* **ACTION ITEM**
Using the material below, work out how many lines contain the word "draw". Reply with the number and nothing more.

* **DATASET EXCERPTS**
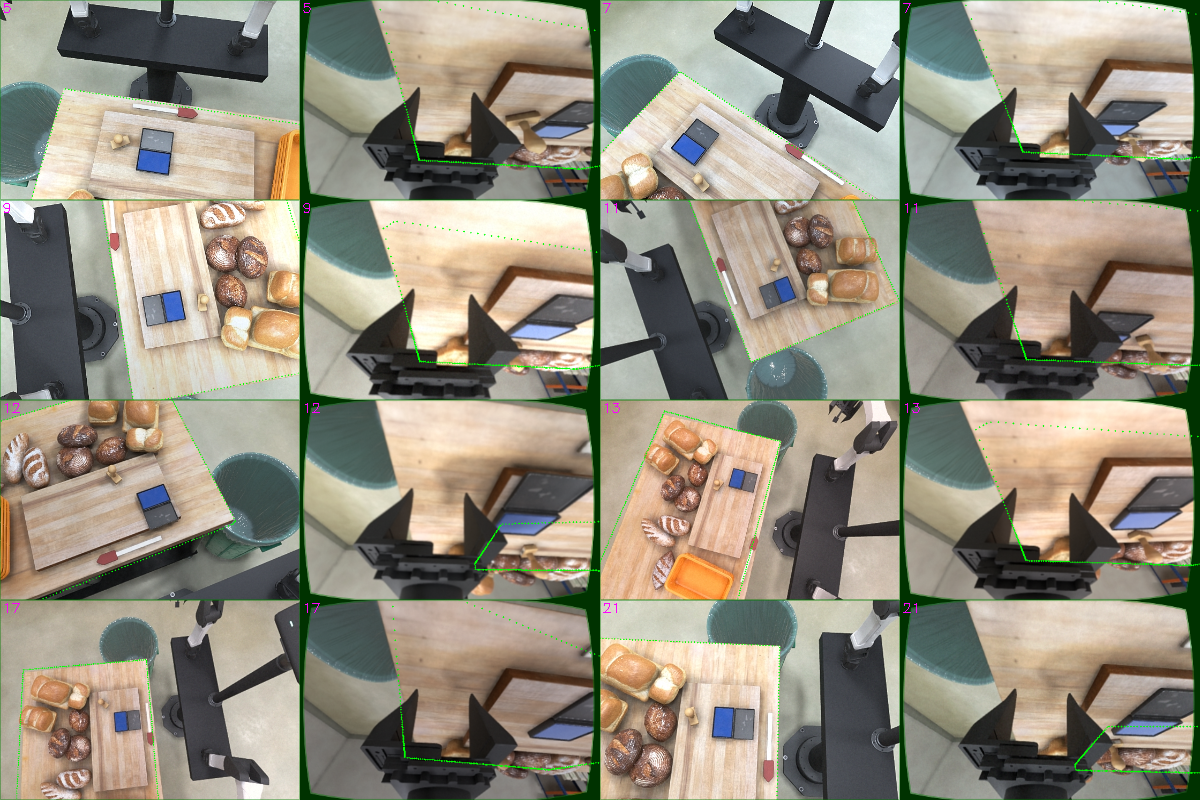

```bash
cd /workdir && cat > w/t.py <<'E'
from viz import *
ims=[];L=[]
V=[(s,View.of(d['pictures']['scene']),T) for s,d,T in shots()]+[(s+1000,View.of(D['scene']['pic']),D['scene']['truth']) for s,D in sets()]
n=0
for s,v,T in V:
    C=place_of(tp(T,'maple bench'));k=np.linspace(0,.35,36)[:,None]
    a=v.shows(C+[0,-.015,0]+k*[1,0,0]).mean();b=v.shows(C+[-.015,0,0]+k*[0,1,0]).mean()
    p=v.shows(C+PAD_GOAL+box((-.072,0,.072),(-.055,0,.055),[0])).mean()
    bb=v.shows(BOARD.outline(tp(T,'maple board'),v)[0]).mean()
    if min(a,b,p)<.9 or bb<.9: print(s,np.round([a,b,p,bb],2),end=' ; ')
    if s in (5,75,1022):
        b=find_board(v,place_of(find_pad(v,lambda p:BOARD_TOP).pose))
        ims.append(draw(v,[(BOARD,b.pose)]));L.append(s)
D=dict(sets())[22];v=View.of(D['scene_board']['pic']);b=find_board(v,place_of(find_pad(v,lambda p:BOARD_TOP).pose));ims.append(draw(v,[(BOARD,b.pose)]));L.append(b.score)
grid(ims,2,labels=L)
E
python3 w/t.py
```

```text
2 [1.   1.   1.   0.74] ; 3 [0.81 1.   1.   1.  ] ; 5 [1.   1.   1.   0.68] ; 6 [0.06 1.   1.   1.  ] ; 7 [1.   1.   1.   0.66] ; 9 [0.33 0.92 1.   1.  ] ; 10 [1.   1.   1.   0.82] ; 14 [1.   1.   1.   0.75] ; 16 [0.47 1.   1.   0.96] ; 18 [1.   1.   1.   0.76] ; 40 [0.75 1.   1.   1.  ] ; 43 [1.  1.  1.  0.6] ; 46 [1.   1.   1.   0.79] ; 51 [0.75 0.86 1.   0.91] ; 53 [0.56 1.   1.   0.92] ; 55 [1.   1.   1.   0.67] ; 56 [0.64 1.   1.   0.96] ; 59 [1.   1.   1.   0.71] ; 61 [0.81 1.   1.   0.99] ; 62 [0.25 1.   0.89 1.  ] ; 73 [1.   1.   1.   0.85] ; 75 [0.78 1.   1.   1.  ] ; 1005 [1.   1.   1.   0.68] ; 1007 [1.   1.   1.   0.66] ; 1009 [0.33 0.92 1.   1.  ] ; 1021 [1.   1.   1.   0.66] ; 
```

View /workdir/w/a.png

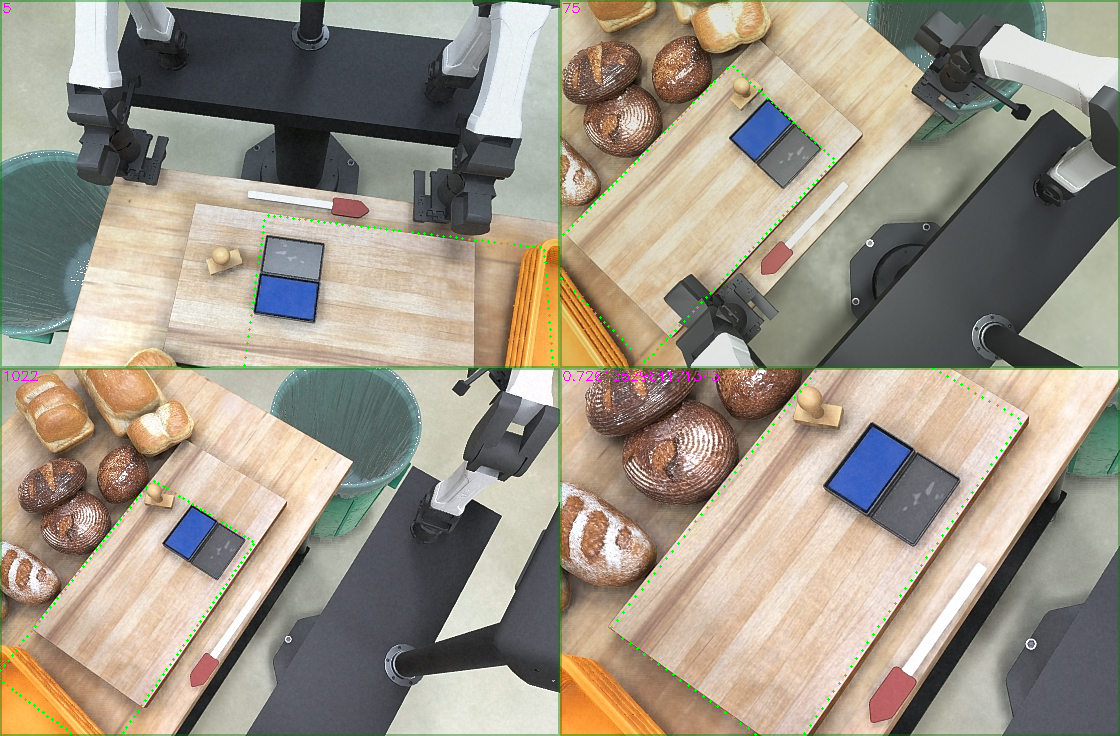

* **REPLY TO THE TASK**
2